Сашка почти вскочил, чтобы кинуться на конюшню, но передумал. А ну как его и в Туле ждут? Нужно кого-то послать. Не просто. Воины его престарелые на примете, пацаны ещё дров наломают. Сашка лёг назад на простыни, повернулся на спину и задумался. И тут вместо решения ему вспомнился один далеко не смешной, а даже поучительный эпизод из жизни дуэлянтов. Где-то читал Кох про Мартынова, который Лермонтова застрелил, что тот прожил довольно долгую жизнь, и умер почтенным отцом семейства в Москве. Или в Подмосковье. Не важно. Запомнилось из того прочитанного два эпизода. Первый прижизненный. Мартынов — это друг Лермонтова, учились вместе, жили рядом, гостили один у другого, даже ухлёстывал Лермонтов за сестрой «Мартышки» и стреляться тот не хотел и выстрелил наугад, так как был плохим стрелком и имел очень плохое зрение. Ну, да ладно, убил. Так вот, к концу жизни стал поклонником спиритизма Мартынов и всегда при спиритических сеансах пытался вызвать дух Лермонтова и попросить у него прощения. А дух не приходил. Обиделся.
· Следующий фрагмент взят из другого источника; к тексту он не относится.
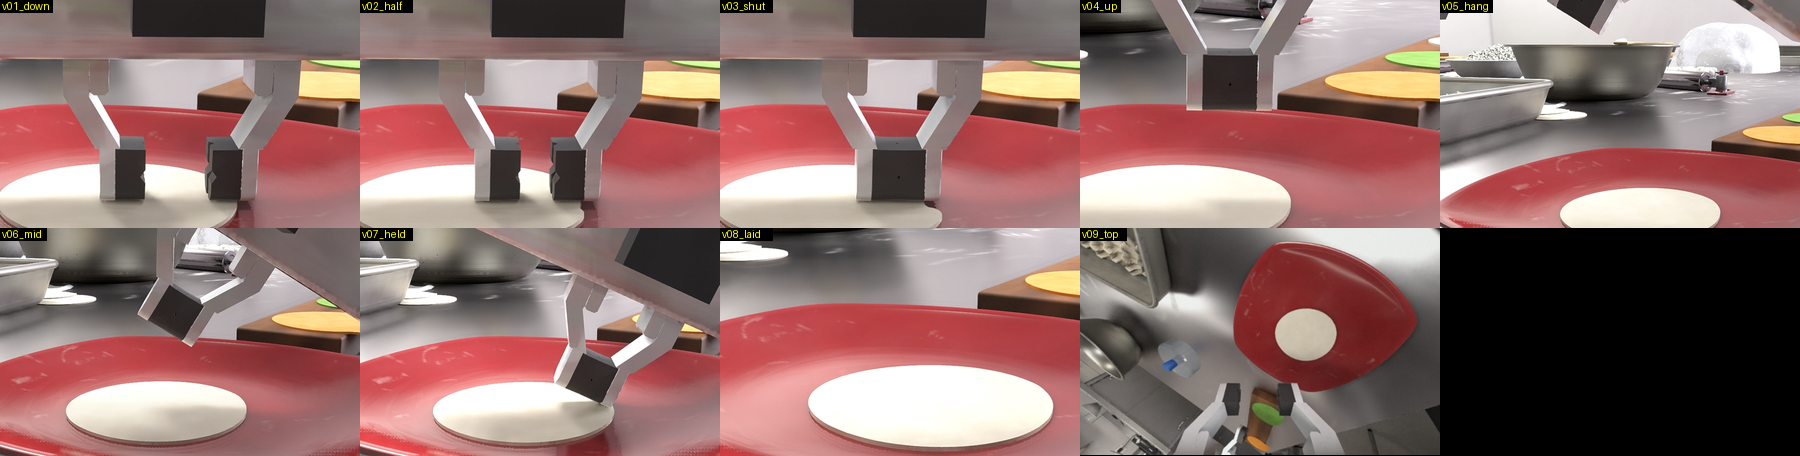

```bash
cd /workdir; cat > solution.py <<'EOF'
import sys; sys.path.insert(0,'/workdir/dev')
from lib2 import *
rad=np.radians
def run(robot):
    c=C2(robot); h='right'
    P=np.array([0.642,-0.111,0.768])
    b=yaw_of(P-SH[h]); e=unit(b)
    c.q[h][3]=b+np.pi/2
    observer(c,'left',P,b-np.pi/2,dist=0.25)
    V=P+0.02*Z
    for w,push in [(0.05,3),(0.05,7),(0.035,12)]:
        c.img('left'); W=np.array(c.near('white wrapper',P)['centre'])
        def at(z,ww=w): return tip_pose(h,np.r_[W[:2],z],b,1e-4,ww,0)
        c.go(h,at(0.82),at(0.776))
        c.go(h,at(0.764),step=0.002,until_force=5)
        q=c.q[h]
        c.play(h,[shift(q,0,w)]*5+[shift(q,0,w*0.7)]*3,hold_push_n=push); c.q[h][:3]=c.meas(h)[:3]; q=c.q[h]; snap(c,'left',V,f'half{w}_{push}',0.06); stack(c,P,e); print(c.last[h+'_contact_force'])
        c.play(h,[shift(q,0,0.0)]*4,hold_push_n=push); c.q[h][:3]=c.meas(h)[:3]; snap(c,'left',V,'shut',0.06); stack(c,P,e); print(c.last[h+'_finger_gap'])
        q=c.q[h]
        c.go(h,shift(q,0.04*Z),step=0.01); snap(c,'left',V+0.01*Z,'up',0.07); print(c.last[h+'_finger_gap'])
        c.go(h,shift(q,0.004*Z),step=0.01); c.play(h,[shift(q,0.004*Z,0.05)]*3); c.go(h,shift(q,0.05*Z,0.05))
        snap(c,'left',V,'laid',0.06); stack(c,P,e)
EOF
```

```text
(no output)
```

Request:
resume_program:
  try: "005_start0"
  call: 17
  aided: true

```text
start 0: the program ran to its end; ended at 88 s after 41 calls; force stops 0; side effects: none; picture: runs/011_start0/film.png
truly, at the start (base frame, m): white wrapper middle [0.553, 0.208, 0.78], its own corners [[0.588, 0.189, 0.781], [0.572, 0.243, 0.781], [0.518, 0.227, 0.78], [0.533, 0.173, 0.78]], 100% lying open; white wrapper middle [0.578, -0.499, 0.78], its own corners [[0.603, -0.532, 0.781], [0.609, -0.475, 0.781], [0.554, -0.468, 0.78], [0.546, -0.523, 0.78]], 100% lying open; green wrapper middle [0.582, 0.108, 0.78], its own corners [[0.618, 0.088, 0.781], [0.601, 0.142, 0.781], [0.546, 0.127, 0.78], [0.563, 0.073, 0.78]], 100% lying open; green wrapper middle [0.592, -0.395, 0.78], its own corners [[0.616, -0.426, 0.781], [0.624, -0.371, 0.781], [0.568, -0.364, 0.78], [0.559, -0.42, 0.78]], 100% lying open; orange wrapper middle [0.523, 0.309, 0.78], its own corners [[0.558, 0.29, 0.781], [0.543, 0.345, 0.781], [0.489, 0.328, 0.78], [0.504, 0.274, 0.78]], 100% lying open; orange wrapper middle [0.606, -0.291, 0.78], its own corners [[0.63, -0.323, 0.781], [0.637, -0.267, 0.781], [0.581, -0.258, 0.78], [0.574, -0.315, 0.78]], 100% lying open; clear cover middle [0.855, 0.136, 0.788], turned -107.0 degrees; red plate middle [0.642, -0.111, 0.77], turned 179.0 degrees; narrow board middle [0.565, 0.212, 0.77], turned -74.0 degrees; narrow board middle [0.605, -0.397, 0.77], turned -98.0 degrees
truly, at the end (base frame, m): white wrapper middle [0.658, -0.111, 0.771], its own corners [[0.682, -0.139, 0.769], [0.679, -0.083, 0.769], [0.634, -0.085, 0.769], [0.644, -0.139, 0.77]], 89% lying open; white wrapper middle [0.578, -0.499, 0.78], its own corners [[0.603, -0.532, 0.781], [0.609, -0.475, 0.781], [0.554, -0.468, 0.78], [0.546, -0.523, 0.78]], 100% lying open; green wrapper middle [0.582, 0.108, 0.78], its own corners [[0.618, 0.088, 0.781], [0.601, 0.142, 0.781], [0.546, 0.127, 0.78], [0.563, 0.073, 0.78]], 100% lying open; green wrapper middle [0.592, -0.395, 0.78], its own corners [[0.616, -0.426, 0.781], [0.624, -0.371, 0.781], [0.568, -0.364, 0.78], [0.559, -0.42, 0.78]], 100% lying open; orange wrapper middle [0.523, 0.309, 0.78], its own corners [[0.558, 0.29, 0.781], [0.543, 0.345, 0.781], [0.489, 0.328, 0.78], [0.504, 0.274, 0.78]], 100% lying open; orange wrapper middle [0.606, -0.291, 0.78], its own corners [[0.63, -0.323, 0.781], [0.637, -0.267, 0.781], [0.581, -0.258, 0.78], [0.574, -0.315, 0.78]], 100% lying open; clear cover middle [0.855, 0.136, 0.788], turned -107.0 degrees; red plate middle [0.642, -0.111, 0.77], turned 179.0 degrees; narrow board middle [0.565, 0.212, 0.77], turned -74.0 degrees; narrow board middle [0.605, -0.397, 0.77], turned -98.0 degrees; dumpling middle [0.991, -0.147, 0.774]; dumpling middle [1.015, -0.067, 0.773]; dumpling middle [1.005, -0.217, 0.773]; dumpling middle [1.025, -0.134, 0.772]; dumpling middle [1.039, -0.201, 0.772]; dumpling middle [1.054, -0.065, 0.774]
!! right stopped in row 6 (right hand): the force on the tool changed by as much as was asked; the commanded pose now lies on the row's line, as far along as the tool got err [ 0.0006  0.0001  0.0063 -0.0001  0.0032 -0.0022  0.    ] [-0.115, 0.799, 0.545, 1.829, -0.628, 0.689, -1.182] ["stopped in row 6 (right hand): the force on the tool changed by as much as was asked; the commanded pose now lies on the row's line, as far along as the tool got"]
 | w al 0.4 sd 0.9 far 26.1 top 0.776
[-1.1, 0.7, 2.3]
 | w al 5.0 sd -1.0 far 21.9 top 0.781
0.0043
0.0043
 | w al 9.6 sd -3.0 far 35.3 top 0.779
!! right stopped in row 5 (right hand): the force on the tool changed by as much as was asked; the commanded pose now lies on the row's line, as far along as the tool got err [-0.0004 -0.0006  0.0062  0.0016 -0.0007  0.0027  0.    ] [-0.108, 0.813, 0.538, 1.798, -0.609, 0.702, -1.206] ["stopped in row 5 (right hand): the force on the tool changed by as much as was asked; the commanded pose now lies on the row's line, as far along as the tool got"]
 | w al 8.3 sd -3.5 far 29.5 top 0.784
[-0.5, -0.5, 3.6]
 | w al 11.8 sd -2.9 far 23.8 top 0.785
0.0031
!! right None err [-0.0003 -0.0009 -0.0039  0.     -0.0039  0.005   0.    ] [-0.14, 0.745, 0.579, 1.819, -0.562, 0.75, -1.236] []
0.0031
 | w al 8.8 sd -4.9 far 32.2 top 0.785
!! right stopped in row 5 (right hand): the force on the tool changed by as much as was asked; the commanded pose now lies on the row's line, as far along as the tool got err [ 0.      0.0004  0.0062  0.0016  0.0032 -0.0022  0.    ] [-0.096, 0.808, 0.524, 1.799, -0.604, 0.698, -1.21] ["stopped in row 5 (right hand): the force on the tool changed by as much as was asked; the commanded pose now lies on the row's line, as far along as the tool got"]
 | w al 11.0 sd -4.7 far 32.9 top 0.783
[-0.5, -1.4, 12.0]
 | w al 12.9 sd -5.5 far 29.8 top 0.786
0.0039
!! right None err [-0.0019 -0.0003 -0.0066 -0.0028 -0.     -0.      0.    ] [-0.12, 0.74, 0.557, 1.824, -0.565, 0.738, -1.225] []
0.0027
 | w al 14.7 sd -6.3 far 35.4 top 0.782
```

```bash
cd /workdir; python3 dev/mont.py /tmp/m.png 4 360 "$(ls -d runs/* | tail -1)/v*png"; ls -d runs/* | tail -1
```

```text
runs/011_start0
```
А второй эпизод совсем поучительный. В первые послереволюционные годы в доме или имении Мартынова в Москве была детская коммуна. Пионерия — Республика Шкид. И пионеры узнали, что среди могил есть могила убийцы революционного поэта — рупора Великий Октябрьской революции Лермонтова. Возбуждённые пионеры на всякий случай раскопали все могилы, чтобы точно не промахнуться, в семейной усыпальнице Мартыновых и все скелеты утопили в реке местной. Что уж там была за река, Кох не помнил, Москва или Яуза. Вот такая месть спустя сто лет почти настигла бедного Мартынова. Кстати, его приговорили именно к лишению дворянства и всех благ, а потом Николай смягчил приговор отбыванием и замаливанием проступка в монастыре на какое-то время. В Киеве. А секундантов вообще простил.